The labor movement increasingly exists for the DP not as the primary source of funds, or even as vote fodder but as a staffing – get out the vote – service. This service buys influence. It gives labor a seat at the table, along side capital. To be sure, unions do not accept corporate funding, do not place corporate representatives in advisory roles and are not dependent on the DP in the same way as many human rights groups are for public funding. But they are no less boxed in, forced to leverage their influence in the DP by creating both ad hoc and working coalitions with other liberal mass movements who are dependent on the corporate donor class.

Because a mass movement cannot operate effectively on an independent basis within a broader unaccountable institutional framework, bottling the labor movement within the DP necessitates the political demobilization of its membership by its bureaucracy. A labor movement that fully debates, deliberates and votes on its own political platform has, at a bare minimum, every right to insist that the political vehicle it endorses makes itself available for mass democratic intervention from below on the same basis. It has every right, moreover, to demand full membership privileges, to insist on the exclusion of prospective members with hostile political and social beliefs and to limit funding sources on a class basis. All of this is precisely what the institutional framework of the DP expressly precludes.

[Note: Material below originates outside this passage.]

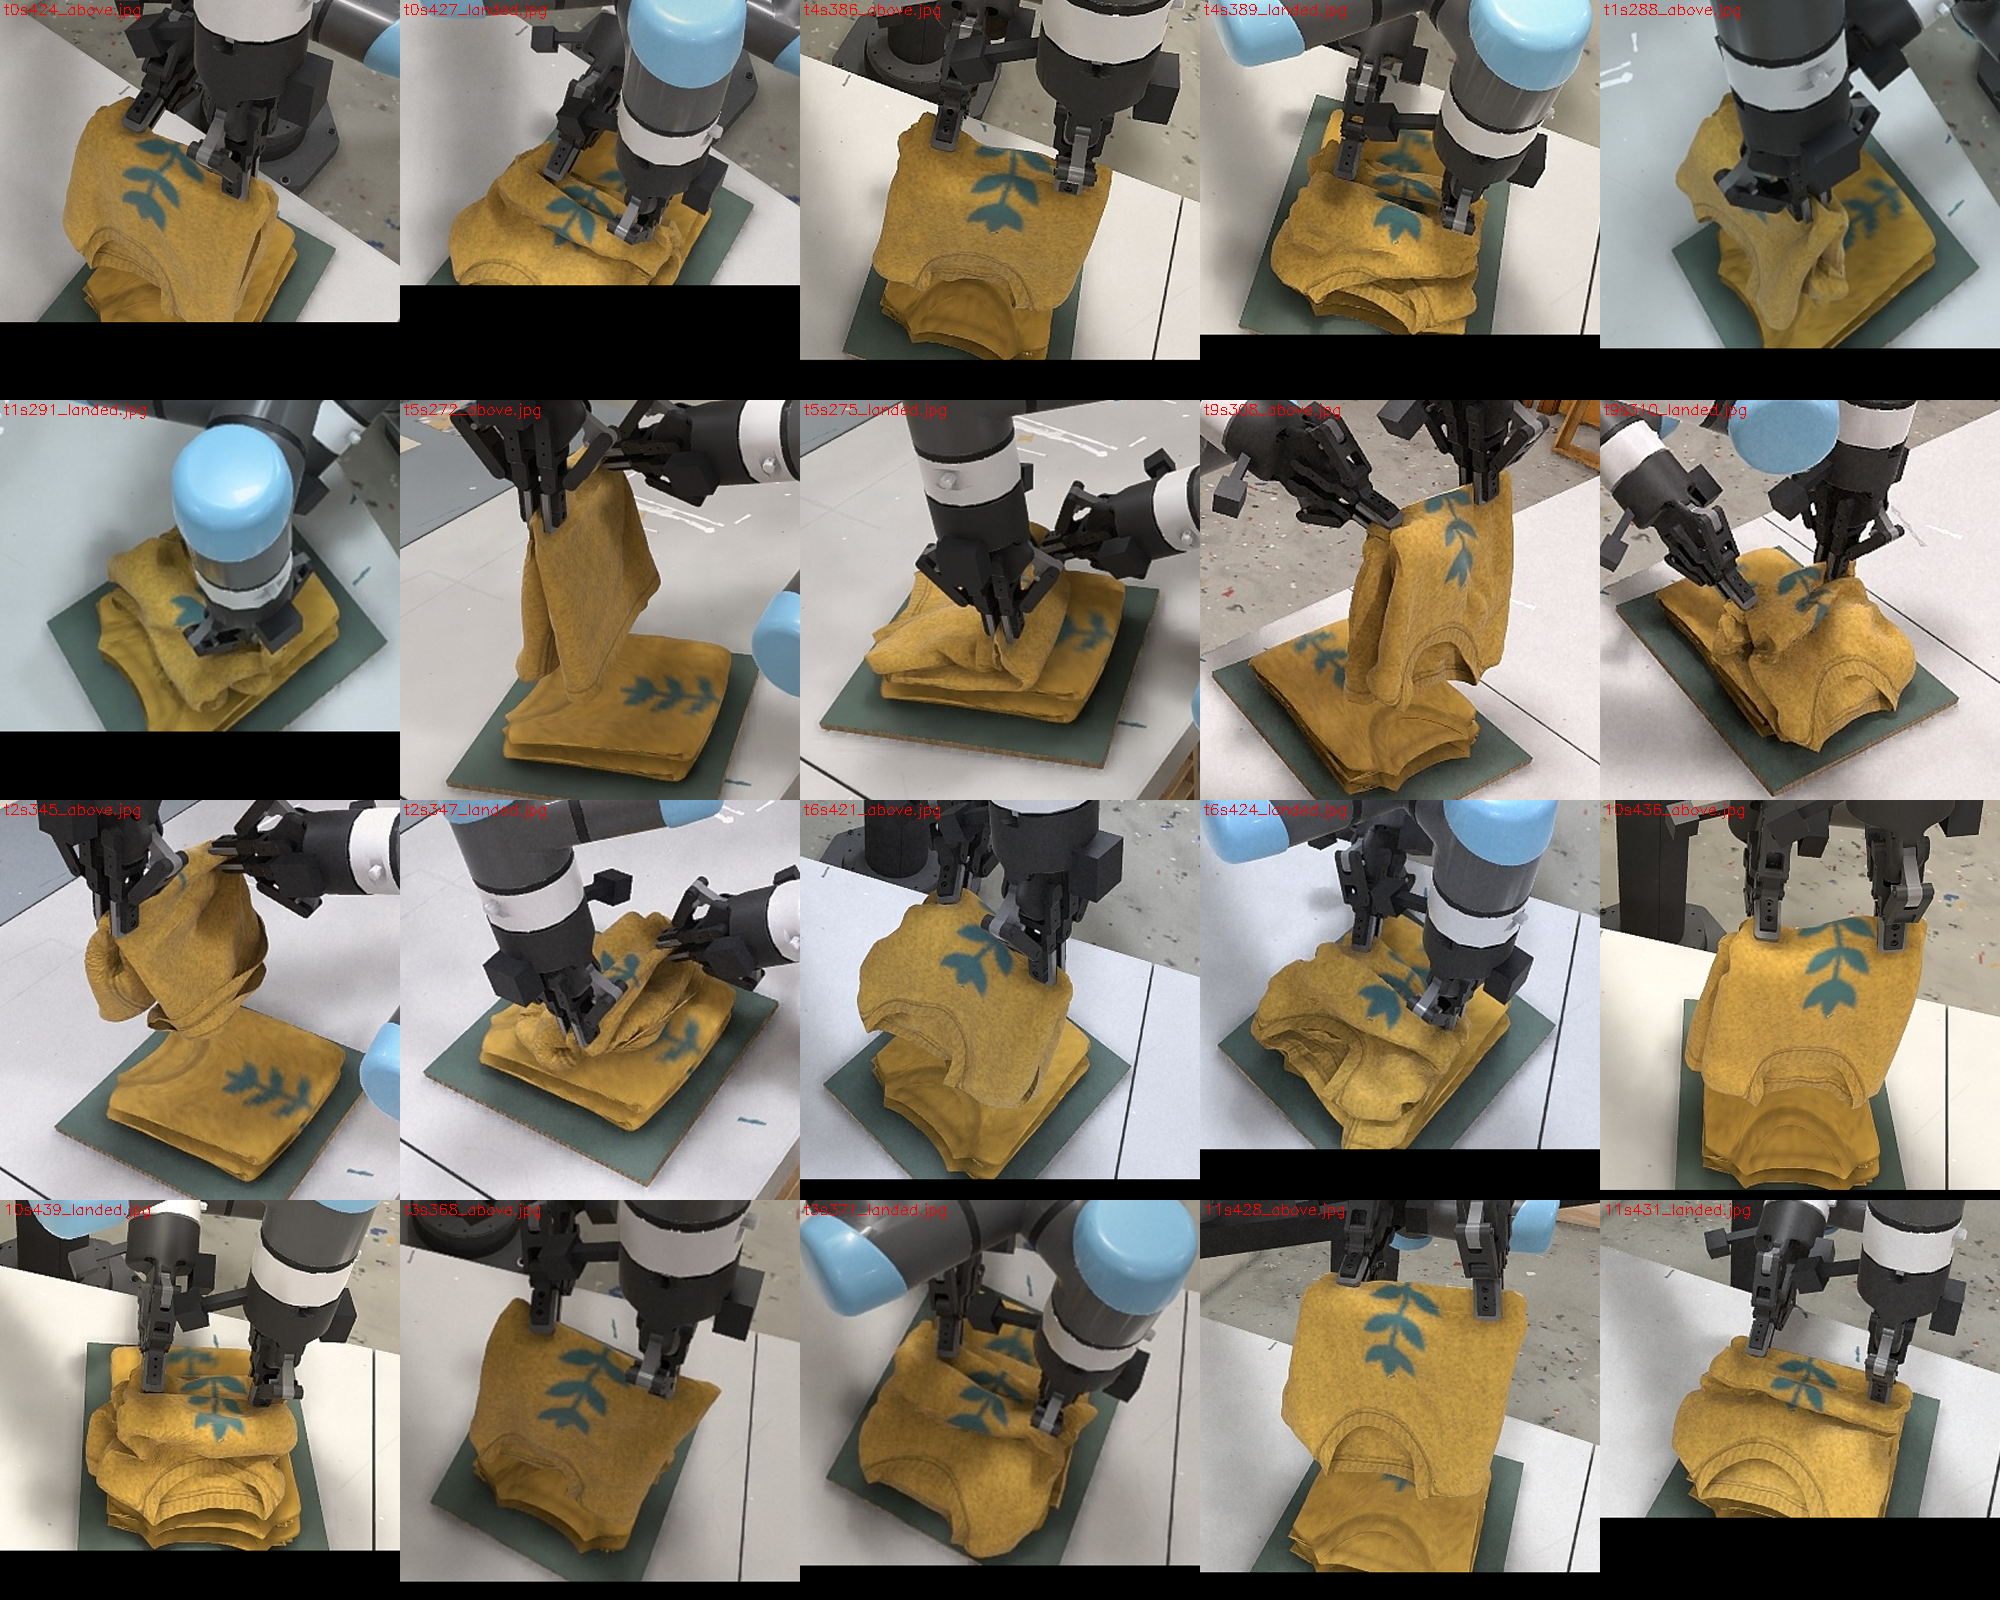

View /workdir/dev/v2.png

All unions eventually have to compromise with the bosses. But when a strike or other action is initiated and before it is ended and a contract agreed to, the membership should have a say. The process of eliciting consent is rarely a paradigm of democratic virtue. But without mass consent, contracts can rarely be ratified, much less enforced. Without propagating a degree of rank and file militancy a strike cannot be won. Members who are neither mobilized nor consulted walk away from their unions.

The political compromises made with capital within the DP take place on a far different, wholly anti-democratic footing, through the deliberate exclusion of mass participation and approval. It is the very antithesis in spirit and process from that needed to come to a working agreement with employers during an industrial dispute.. That is why participation in the DP, generally a bureaucratic affair on the part of the AFL-CIO higher ups and its local functionaries, is a breeding ground for political cynicism and indifference on the part of labor’s rank and file. It internalizes and reflects the empty top-down political life of the DP and, in so doing, reduces labor to a weaker and weaker pressure group. Concentrating, for instance as it did not long ago, on electoral means to stop Wisconsin’s anti-labor governor, the union leadership leveraged a winning mass mobilization strategy of paralyzing the state through street action, into an electoral debacle. What was rejected in this referendum was not the labor movement, but the Democratic Party. However working people paid the consequences, and the DP “learned” -- what it always conveniently learns -- to further dampen its liberal agenda, particularly its pro-working class planks.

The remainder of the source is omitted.